Super Spicy Uncommons
- An Offer You Can’t Refuse – The new Swan Song? This is a staple already, and while it gives treasure, it stops so much nasty stuff for only a single mana.
- Stimulus Package – Will probably not be used to play fair. Play Reckless Fireweaver, make a pile of treasure. Then play Impact Tremors and Stimulus Package your way to victory. At worst, your treasure is an army if you need it to be, like it needed to get any better.
Commons
The Fetch Cycle of Lands
Hot cards all around! Plenty of folks might say ‘Snore! More crummy common fetchlands like Evolving Wilds.’ That’s fine. Don’t play them. But if you’re a landfall concept, a lifegain concept, or just a monocoloured deck looking to thin out your lands as much as possible, these are easy to include.
The Draw Cycle of Lands
Super Spicy cards here! Even though they’re actually pretty straightforward. A dual land that draws a card, even if it’s clunky and enters tapped, is playable in almost every two-coloured Commander deck out there. These aren’t as good in 3 or more colour decks, as there are an increasing number of other options, but still might make the cut if you need a few decent, budget lands.
The Exile Fixers
Warm cards? I think they’re warm. We’ll see. These are the cycle of creatures in the 3-colour combos that can be exiled from your hand to enable a land to produce their colours. I think the fixing is okay, but the ability to store the cards in exile to be cast later is really interesting. It keeps them safe from discard and disruption of your zones. Except for Cryptic Cruiser maybe. That alone could be something. They do different things so they each get some words.

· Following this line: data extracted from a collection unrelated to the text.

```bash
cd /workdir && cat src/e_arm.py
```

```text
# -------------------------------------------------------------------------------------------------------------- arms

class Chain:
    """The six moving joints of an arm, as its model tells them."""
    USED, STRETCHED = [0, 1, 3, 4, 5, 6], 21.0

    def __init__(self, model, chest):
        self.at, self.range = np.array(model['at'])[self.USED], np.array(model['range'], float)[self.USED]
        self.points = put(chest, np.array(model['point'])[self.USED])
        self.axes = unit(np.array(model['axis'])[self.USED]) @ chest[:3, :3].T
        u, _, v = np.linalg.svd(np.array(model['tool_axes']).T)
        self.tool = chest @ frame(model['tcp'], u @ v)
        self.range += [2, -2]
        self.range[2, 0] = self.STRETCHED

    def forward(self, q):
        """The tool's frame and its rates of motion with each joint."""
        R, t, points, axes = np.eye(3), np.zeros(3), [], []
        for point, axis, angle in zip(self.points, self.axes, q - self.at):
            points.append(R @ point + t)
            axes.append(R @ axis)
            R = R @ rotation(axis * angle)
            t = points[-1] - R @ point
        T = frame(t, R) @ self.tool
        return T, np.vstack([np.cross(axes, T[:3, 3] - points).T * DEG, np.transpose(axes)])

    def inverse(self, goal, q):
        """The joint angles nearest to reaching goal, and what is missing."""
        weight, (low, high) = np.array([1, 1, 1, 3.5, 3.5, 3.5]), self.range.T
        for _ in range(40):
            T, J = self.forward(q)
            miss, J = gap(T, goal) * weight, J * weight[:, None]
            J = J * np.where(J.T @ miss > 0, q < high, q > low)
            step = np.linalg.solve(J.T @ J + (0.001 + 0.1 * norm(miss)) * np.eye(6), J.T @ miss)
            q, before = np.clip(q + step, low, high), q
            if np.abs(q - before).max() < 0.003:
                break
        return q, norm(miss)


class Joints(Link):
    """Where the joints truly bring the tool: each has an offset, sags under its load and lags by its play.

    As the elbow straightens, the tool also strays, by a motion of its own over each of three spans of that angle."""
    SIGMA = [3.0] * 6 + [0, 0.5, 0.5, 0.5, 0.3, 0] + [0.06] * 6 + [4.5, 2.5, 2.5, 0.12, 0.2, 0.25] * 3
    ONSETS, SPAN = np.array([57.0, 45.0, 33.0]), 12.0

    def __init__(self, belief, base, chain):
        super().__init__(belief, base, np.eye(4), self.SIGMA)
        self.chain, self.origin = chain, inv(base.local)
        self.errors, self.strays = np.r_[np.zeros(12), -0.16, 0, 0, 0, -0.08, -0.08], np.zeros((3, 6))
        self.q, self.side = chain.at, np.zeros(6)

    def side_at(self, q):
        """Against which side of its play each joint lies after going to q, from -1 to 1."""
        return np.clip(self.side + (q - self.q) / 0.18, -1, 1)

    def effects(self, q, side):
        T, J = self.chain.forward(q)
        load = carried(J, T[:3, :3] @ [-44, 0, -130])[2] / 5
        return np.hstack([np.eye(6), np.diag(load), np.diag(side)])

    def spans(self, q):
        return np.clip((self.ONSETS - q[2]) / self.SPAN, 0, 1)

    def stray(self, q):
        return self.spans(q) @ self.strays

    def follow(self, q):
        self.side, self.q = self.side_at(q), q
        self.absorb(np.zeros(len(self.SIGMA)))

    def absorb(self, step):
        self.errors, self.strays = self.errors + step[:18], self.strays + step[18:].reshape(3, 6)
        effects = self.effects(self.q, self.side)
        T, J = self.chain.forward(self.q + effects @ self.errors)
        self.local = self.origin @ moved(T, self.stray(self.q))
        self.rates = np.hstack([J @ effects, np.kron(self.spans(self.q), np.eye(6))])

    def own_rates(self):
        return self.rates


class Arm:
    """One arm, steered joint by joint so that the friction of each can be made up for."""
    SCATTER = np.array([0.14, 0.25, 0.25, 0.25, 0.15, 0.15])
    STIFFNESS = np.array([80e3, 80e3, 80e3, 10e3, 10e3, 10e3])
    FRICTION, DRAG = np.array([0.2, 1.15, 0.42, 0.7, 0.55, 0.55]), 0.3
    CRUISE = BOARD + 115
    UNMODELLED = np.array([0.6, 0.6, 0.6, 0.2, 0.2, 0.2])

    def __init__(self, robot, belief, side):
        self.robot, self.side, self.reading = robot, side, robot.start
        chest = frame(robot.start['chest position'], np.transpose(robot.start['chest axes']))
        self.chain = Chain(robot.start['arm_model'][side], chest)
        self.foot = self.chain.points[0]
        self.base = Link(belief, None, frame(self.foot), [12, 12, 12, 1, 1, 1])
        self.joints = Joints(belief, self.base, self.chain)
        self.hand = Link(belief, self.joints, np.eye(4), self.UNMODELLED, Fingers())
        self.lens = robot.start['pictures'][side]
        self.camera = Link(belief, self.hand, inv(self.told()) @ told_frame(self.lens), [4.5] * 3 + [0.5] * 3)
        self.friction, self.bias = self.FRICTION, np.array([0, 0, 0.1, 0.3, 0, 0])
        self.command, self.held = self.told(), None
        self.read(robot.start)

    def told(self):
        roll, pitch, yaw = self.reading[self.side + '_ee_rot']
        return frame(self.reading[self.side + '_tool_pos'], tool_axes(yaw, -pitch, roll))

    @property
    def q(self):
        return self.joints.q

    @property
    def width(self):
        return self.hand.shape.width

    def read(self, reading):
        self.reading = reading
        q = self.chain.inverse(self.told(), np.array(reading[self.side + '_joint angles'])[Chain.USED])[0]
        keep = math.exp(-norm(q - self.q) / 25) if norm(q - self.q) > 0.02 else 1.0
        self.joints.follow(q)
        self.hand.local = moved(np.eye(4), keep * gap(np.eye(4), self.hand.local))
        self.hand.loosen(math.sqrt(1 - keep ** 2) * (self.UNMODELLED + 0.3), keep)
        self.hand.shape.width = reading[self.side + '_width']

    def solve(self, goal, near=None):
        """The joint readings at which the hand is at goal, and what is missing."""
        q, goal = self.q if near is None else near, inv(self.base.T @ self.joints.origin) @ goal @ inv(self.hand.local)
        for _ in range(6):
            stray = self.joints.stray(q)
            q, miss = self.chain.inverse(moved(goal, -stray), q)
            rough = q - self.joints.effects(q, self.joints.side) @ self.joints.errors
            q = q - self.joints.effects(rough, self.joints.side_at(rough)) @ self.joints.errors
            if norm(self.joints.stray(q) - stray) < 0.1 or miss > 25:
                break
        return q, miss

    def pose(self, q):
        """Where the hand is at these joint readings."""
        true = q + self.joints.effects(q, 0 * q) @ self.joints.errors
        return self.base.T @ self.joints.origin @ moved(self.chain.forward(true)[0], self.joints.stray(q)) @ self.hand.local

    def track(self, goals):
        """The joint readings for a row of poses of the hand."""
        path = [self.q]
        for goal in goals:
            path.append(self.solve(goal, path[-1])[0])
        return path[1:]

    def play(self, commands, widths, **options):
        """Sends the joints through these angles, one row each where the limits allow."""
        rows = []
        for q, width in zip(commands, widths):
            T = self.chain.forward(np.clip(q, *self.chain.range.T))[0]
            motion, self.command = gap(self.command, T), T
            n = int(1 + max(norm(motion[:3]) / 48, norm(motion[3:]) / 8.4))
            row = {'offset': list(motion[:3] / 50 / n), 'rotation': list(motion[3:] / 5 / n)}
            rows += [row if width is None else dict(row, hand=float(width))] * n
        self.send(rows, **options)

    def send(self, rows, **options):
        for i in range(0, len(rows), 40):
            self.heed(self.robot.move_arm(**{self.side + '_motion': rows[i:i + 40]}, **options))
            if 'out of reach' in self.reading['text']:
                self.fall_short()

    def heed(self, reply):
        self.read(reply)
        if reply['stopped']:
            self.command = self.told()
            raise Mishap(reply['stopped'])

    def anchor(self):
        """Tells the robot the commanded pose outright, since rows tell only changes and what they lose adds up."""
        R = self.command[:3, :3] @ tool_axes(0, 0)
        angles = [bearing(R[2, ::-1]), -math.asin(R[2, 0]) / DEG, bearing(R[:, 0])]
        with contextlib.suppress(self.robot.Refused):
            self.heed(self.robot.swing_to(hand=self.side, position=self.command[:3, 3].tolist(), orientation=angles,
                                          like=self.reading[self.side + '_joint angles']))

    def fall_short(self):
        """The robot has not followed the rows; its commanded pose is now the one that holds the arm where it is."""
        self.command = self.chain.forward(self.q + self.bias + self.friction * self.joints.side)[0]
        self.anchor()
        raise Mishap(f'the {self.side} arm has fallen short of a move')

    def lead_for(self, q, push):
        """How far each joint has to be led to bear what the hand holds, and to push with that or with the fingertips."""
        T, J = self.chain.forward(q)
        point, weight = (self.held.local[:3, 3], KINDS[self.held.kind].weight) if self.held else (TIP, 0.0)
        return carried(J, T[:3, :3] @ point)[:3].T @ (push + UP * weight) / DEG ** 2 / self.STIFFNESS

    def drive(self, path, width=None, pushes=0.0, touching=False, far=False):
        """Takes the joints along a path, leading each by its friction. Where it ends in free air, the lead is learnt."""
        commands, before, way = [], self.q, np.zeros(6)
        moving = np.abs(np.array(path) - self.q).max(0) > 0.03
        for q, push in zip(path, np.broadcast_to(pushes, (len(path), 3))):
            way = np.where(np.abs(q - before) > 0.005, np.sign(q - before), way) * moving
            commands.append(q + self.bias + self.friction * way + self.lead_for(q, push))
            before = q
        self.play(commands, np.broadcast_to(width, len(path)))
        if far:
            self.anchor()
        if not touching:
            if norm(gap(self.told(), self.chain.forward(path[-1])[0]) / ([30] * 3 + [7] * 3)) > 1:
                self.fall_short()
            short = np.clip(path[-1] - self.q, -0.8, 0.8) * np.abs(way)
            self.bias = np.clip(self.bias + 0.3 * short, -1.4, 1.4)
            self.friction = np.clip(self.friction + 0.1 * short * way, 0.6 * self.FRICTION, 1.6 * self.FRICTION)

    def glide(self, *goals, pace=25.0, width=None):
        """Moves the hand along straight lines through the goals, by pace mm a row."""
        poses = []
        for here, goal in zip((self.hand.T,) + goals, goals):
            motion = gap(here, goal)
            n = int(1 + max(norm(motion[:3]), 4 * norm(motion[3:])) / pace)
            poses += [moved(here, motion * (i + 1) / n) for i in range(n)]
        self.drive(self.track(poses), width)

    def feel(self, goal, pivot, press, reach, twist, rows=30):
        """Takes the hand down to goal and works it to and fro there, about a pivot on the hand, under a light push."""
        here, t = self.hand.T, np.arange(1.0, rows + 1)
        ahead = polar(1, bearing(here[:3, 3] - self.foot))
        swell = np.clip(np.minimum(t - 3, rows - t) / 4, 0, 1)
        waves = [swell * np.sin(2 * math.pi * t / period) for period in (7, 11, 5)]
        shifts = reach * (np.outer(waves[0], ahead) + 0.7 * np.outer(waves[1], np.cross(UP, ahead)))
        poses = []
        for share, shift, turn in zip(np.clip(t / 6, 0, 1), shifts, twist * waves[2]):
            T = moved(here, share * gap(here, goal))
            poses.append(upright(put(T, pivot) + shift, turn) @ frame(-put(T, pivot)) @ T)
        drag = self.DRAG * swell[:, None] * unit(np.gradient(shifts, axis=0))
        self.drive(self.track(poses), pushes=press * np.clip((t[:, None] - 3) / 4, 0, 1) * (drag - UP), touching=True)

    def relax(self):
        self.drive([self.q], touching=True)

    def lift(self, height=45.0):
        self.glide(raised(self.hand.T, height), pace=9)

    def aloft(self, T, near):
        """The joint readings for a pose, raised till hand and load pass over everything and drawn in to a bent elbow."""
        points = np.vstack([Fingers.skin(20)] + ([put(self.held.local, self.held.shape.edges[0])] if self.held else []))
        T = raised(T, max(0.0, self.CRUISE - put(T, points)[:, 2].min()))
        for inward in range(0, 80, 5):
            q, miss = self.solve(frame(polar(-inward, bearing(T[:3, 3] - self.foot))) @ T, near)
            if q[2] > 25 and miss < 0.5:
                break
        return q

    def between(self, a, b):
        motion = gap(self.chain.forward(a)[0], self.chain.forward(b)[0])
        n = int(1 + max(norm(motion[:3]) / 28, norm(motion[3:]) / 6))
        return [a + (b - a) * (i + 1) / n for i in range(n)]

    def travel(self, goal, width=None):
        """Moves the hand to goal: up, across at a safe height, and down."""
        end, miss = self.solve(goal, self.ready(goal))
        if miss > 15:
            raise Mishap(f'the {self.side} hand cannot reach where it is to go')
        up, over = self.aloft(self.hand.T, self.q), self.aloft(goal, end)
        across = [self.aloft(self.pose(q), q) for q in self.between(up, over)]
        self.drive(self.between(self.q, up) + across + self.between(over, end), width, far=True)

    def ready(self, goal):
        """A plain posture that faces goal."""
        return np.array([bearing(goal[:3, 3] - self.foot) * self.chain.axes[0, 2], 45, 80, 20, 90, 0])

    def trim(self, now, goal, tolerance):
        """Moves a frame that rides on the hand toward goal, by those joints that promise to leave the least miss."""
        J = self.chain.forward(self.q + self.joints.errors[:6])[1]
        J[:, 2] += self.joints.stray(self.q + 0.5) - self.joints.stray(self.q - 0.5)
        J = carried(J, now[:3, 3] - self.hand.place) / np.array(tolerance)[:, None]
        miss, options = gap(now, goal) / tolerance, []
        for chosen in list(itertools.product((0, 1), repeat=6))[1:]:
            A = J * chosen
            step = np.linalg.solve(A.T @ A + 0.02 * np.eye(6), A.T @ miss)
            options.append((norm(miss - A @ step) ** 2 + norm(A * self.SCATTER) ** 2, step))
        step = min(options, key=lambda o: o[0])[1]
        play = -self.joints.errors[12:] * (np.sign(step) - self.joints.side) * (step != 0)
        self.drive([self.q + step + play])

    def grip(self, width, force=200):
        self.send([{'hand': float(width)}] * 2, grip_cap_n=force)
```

- Glamorous Outlaw – Great ETB trigger that would be great to repeat. The colours wouldn’t mind some fixing. Vampire Rogues in this colour combo struggle for synergy.
- Masked Bandits – Probably thrown in the trash, then pulled out as some sort of performance art/meme/snark. Vigilance, Menace and Raccoon type aren’t much at present.
- Rakish Revelers – This Elf Druid Rogue (not Rogue Elf Druid, which is something else) makes a creature token on ETB, which has synergy potential, even if the effect is middling.
- Shattered Seraph – Horrible mana cost, but these cards are built to bring out from exile after a boardwipe or during a stalemate. As a flyer with a decent body, this is alright for that. Lifegain is a bonus and can be useful.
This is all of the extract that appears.